The printer spat out another sheet—Anthony's face, clean-shaven, clear-eyed, staring back in grainy black and white under the bold header: MISSING PERSON. Rose sat curled up on the couch, wearing his hoodie again, her legs tucked underneath her. The sleeves swallowed her hands.
Anthony's mom was on the phone—again. Another call to another friend. Another shaky explanation. Another plea.
"No, we still haven't found him. Yes, we filed the report. He just vanished—we thought maybe someone saw something. Maybe one of the neighbors…" She paused, holding back something tight in her throat. "Please let me know. Anything, even if it's nothing."
She hung up. Her fingers shook.
"He's not the kind of person who... who just vanishes," she muttered, mostly to herself. She had said it three times that morning already. And the night before. And the night before that.
Anthony's father stood at the kitchen counter, taping flyers into a bundle. His hands were calm, but his jaw was locked tight. A muscle twitched in his cheek.
He hadn't said much. But every time he looked at Rose—or at Anthony's empty seat at the table—his grip on the paper would tighten.
"We'll start at the gas station near the park," he said finally. "Then work back toward the bridge. Then down toward his old campus."
"I'll take the apartments on Mayview," his wife said, grabbing the flyers and a roll of tape from the table. Her voice was clipped. Steady. Barely holding.
"Someone must've seen him. Someone had to."
It wasn't just hope. It was fury. This wasn't how things were supposed to happen.
She turned to Rose, crouching low.
"Sweetheart, stay here. If anyone comes to the door, don't open it unless it's Grandma or the police, okay?"
Rose nodded slowly, but she didn't look up. "Can I help too?"
"You're helping by being safe," her dad said, his voice low. He looked tired. Bone-tired.
They left the house and locked the door. They began to split through the neighborhood first.
Door by door.
"Hi, sorry to bother you—we're looking for our son, Anthony Cloyne. He went missing sometime late Sunday night or early Monday morning. He was home, and then… he wasn't. Please, if you saw anything, or heard anything—anything at all—"
They handed out the flyers. Taped them to lampposts. Left stacks with coffee shop owners. One of the clerks at the corner store took two and promised to share them around.

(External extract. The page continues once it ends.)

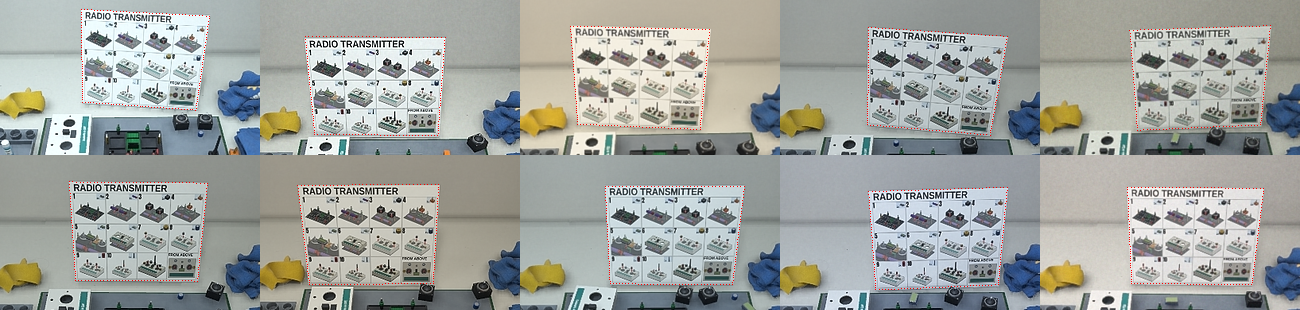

Police had already searched the house. No signs of forced entry. No signs of him leaving. Nothing on his phone or his laptop. Nothing on the street cameras. Nothing.
Anthony's mother knocked on an apartment door, slightly biting her bottom lip.
Anthony's mother knocked again, firmer this time. The door clicked open after a moment, revealing a young man in his mid-twenties, hair messy, dark circles under his eyes. He blinked, caught off guard.
"Uh… yeah?"
"You're one of Anthony's friends, right?" she asked softly, hands wringing the edges of the flyer she clutched. "From college. I… I'm his mother."
His face changed. Recognition. Worry. A flicker of guilt, maybe.
"I—I mean, yeah, I knew Anthony. We had a few classes together. He helped me pass physics."
She held out the flyer, the crumpled paper trembling slightly in her hands.
"He's missing," she said. "Since Sunday night. We've filed a report, gone to the police, and searched everywhere we could think of. We were hoping… hoping maybe you'd heard from him? A message? A call? Anything?"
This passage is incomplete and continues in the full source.